6th.—To-day I sent Bombay to the palace for food. Though rain fell in torrents, he found the king holding a levee, giving appointments, plantations, and women, according to merit, to his officers. As one officer, to whom only one woman was given, asked for more, the king called him an ingrate, and ordered him to be cut to pieces on the spot; and the sentence was, as Bombay told me, carried into effect—not with knives, for they are prohibited, but with strips of sharp-edged grass, after the executioners had first dislocated his neck by a blow delivered behind the head, with a sharp, heavy-headed club.

No food, however, was given to my men, though the king, anticipating Bombay's coming, sent me one load of tobacco, one of butter, and one of coffee. My residence in Uganda became much more merry now, for all the women of the camp came daily to call on my two little girls; during which time they smoked my tobacco, chewed my coffee, drank my pombe, and used to amuse me with queer stories of their native land.

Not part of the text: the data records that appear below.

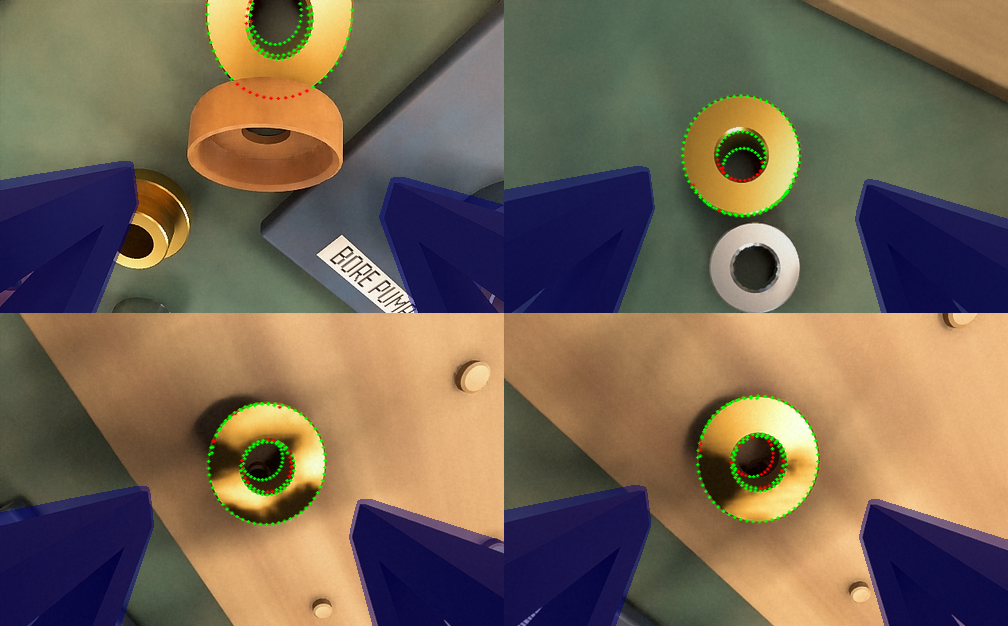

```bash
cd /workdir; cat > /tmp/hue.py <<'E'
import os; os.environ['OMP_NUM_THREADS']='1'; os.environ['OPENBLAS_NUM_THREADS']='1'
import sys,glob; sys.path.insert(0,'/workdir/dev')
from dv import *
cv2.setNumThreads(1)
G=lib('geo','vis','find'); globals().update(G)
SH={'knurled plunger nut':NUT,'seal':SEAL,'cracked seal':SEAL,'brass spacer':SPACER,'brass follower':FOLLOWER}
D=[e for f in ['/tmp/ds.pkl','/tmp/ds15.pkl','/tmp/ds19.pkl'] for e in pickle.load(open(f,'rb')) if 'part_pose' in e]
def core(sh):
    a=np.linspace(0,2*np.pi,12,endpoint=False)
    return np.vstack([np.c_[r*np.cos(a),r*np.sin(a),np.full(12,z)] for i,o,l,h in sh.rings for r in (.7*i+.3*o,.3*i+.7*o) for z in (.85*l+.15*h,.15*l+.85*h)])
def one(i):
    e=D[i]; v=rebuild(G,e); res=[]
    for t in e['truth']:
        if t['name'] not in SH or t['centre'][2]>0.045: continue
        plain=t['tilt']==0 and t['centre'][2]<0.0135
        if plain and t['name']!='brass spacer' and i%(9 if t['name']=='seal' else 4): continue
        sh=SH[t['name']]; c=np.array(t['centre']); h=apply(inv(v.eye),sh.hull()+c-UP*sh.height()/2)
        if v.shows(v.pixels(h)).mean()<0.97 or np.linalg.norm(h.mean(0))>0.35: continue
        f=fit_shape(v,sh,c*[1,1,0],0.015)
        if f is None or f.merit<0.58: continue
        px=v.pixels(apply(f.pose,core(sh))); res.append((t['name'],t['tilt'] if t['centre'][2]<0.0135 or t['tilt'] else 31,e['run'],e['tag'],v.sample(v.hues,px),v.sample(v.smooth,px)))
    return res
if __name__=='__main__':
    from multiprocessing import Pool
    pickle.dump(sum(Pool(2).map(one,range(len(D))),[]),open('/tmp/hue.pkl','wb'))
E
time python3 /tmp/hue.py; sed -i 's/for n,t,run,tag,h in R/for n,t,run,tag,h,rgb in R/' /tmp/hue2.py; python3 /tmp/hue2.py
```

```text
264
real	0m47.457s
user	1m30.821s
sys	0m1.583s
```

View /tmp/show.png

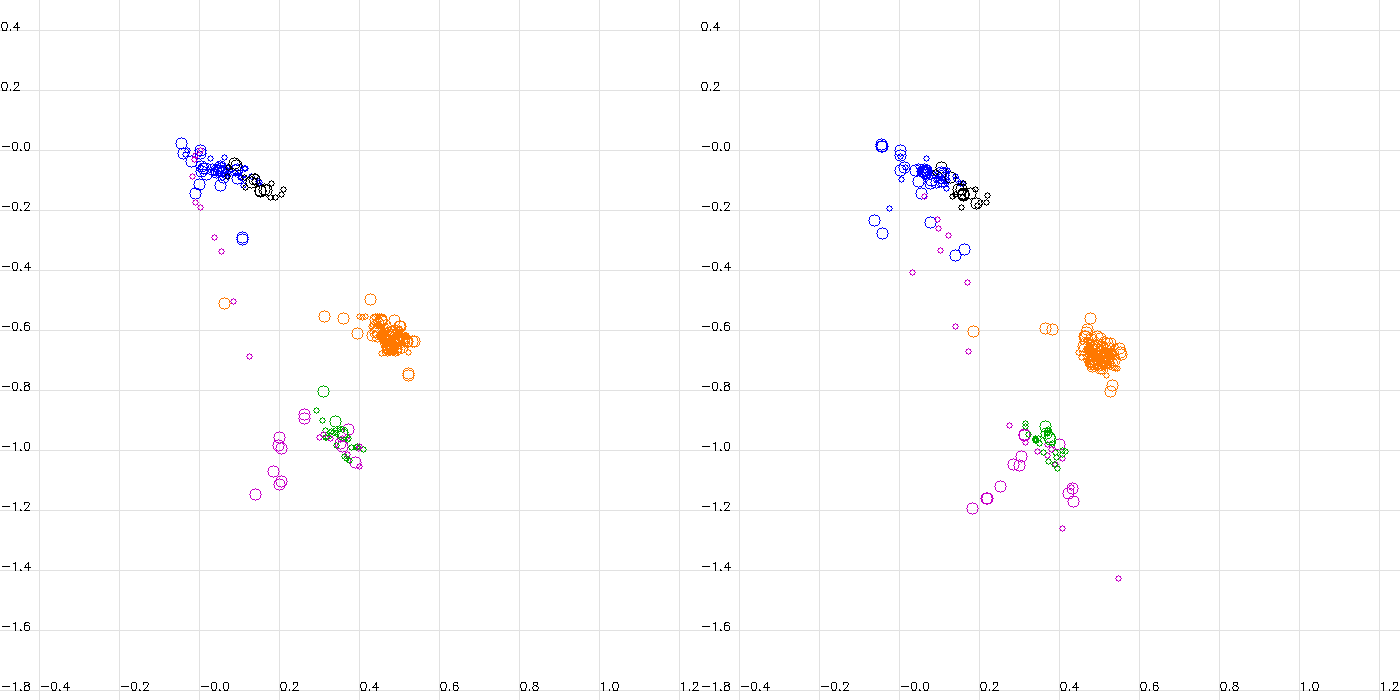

Rozaro's sister also came, and proposed to marry me, for Maula, she said, was a brutal man; he killed one of his women because he did not like her, and now he had clipped one of this poor creature's ears off for trying to run away from him; and when abused for his brutality, he only replied, "It was no fault of his, as the king set the example in the country."

In the evening I took a walk with Kahala, dressed in a red scarf, and in company with Lugoi, to show my children off in the gardens to my fair friends of yesterday. Everybody was surprised. The Mgemma begged us to sit with him and drink pombe, which he generously supplied to our heart's content; wondered at the beauty of Kahala, wished I would give him a wife like her, and lamented that the king would not allow his to wear such pretty clothes. We passed on a little farther, and were invited to sit with another man, Lukanikka, to drink pombe and chew coffee—which we did as before, meeting with the same remarks; for all Waganda, instructed by the court, know the art of flattery better than any people in the world, even including the French.